受託開発に営業という仕事は必要なかった

前回の「ルールを少しだけ変えたら受託開発がすごく楽しくなった」でも少し書きましたが、スタテクでは営業職という人を置かなくても受託開発がうまくまわっているので、その辺りのやり方について書きたいと思います。

営業方法

よく驚かれるのが、営業しなくても仕事取ってこれるの?というところです。

スタテクの場合、いわゆるテレアポだったり、メール営業だったり、外回りだったりってことは一切やっておらず、仕事のご依頼は私かCOO個人のFacebookメッセンジャー経由で、直接ご相談いただくか、ご紹介いただく形がほとんどです。それ以外だとHPのお問い合わせからというのがたまにあるくらいです。

またそこからアポを取らせていただき、ご契約いただくまでの調整もほとんど発生せず、ご契約いただいてからも長期でお付き合いさせていただくことが多いため、実際の営業活動に割くコストもほとんど発生しておりません。

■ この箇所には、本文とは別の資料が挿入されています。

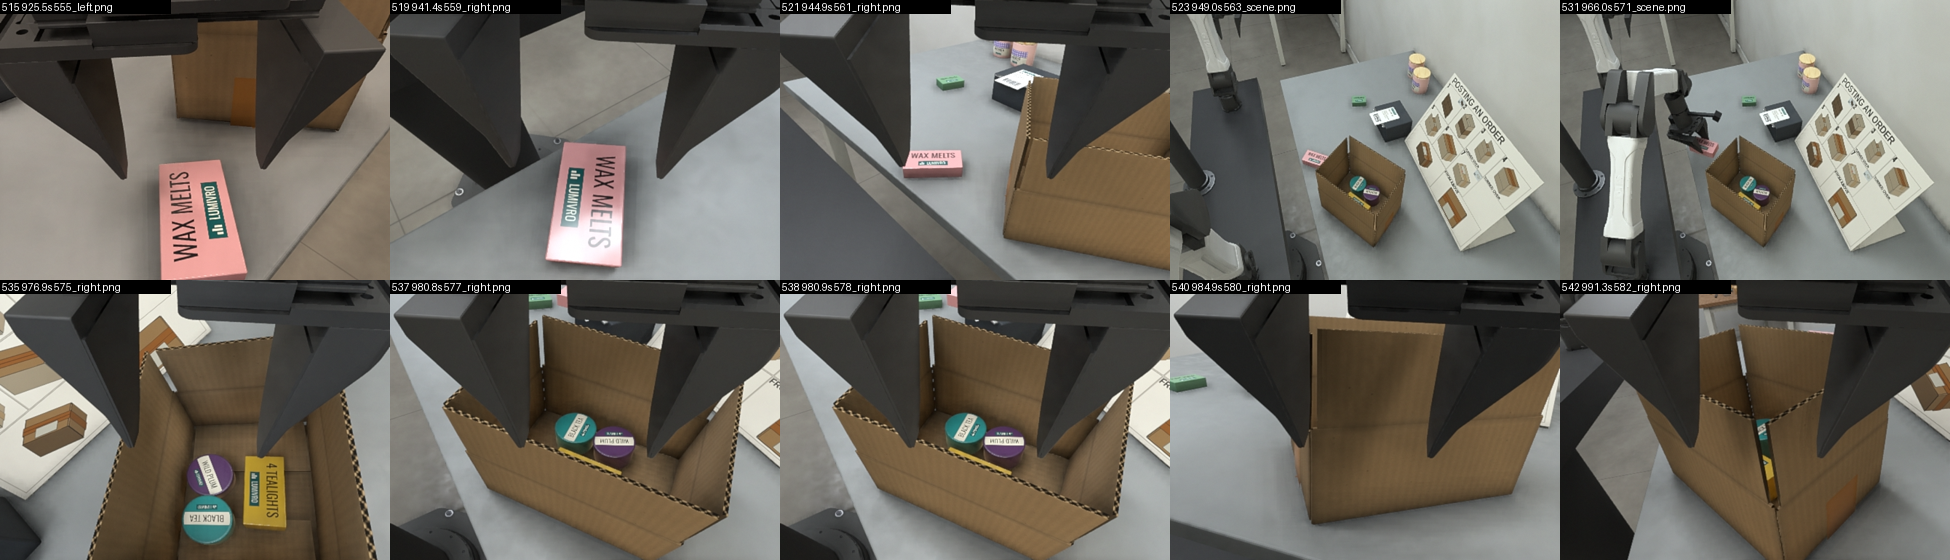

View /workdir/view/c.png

ではなぜこの形で成立するのでしょうか。考えてみると以下の3要素が重要かなと思っています。

  • 認知
  • 特化
  • 契約

認知

まず認知についてですが、これは元々会社を作る前から人に会ったり、イベントに行くのが好きというのもあり、Facebookでのつながりがそれなりにあったからなのかなと思っています。また自己紹介する際には会社の事業内容なども話すので開発で困っていらっしゃる方やお知り合いで困ってる方がいらした場合に思い出していただけてるのかなと思います。私が営業ではなくちょっと話が出来るエンジニアというところも安心してお話いただけてるところなのかなと。

特化

今はエンジニア不足の為、受託開発の世界でも需要が供給を大きく上回っていると思いますので、知ってさえいてもらえればある程度お仕事はいただけるのかなとも思っています。ですが、それでも仕事がないという方は「なんでもやります」って言っちゃってないでしょうか。なんでもやりますというのはクライアントさんからすると何が出来るか分からないんですよね。なので頼みづらいというか候補にも上がってこないのかなと思います。私の場合事業について話す時は「Rails専門でWebサービスの立ち上げを得意としてやっています」というようにご説明しています。それによってRails以外のご依頼はほとんどないんですが、RailsのWebサービス案件があると思い出していただけてたりするので自分たちが得意な領域にある程度絞ってしまったほうが認識もされやすいし、依頼の齟齬も少ないのかなと思います。

契約

ここが一番重要なんですが、スタテクの場合Webサービスに特化していることもあり、お客様がビジネスをグロースさせる為には納品型というのは失敗する確率が高いので、月額制でやらせていただいております。仮にご納得いただけなかった場合にでもそれを受けてしまうことでお互いが不幸になってしまうことは分かっていますので、そういう場合は私の方からお断りさせていただくこともあります。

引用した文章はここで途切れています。